MN – A Defensoria Pública de Marília mudou de endereço?
ELOISA – Iniciamos no dia 26 de junho [quarta-feira] o atendimento no novo endereço, na avenida Tancredo Neves, 164, no centro, perto do Terminal Urbano do transporte público, bem acessível. É um prédio novo, de 1,5 mil metros quadrados e amplo. Estávamos num prédio que já não comportava o número de funcionários e, por este motivo, mudamos.
MN – Quantos atendimentos a Defensoria realiza por dia?
ELOISA – No período da manhã, uma média de 170 atendimentos e, à tarde, quando ocorre o retorno processual, gira em torno de 50 a 70 pessoas atendidas.
MN – Como você se sente sendo taxada de inimiga dos rodeios?
ELOISA – Gostaria de dizer que a questão relacionada à defesa e proteção dos animais faz parte da minha vida antes mesmo do meu ingresso à Defensoria, sempre tive um olhar muito cuidadoso com isto.
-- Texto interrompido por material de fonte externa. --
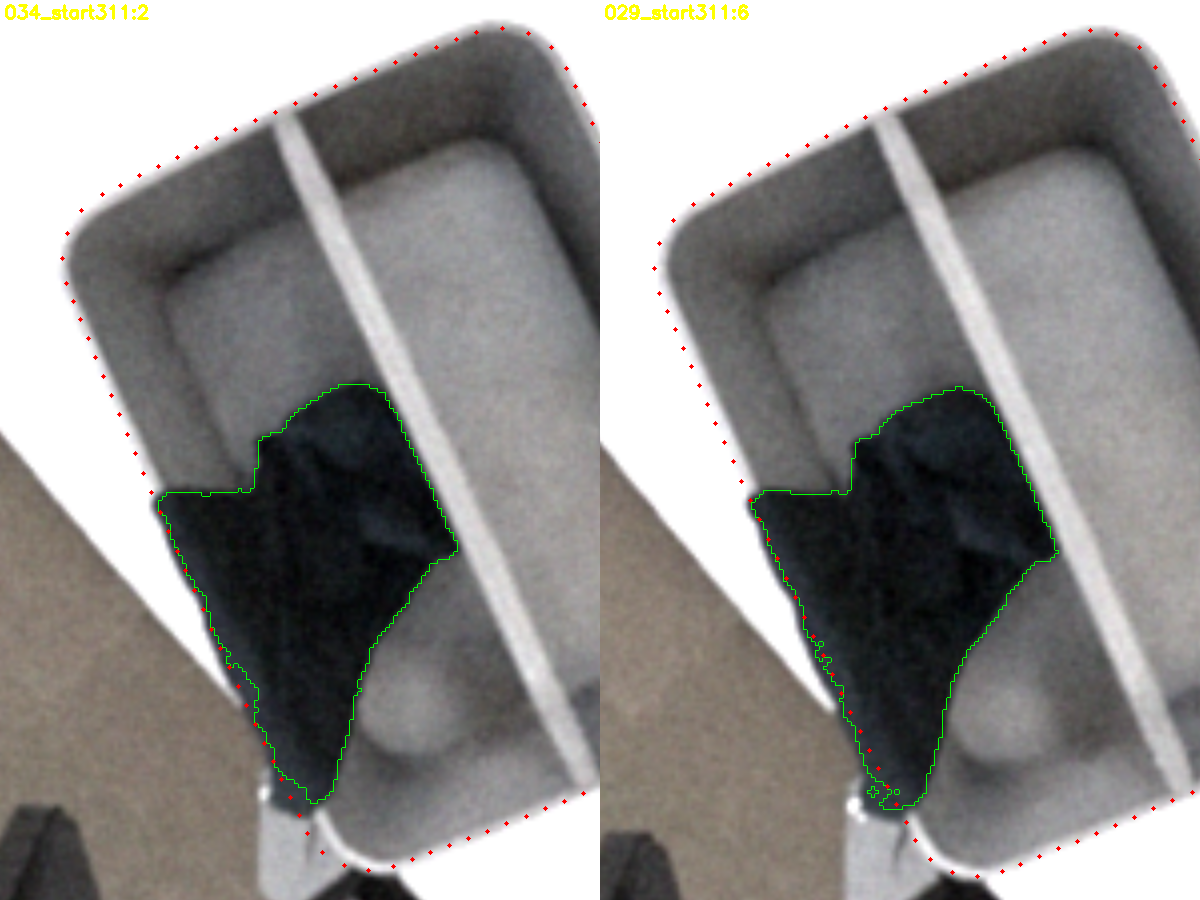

Minha preocupação envolve todos os tipos de animais, não só os de pequeno porte e domésticos. Antes da liminar contra os rodeios, tenho uma ação ajuizada pela Defensoria que obriga o Município a recolher animais abandonados nas ruas, bem como realizar a castração gratuitamente. O Tribunal de Justiça do Estado determinou que o poder público municipal cumpra estes serviços, mas a Prefeitura não cumpre a decisão, não realiza a castração de forma satisfatória e muitos animais não têm sido recolhidos das ruas. Tive que enviar ofícios solicitando informações sobre a situação do contrato firmado entre Prefeitura e empresa terceirizada [BG Zangrossi], porque quero saber se o Município tem condições de cumprir a determinação do Tribunal.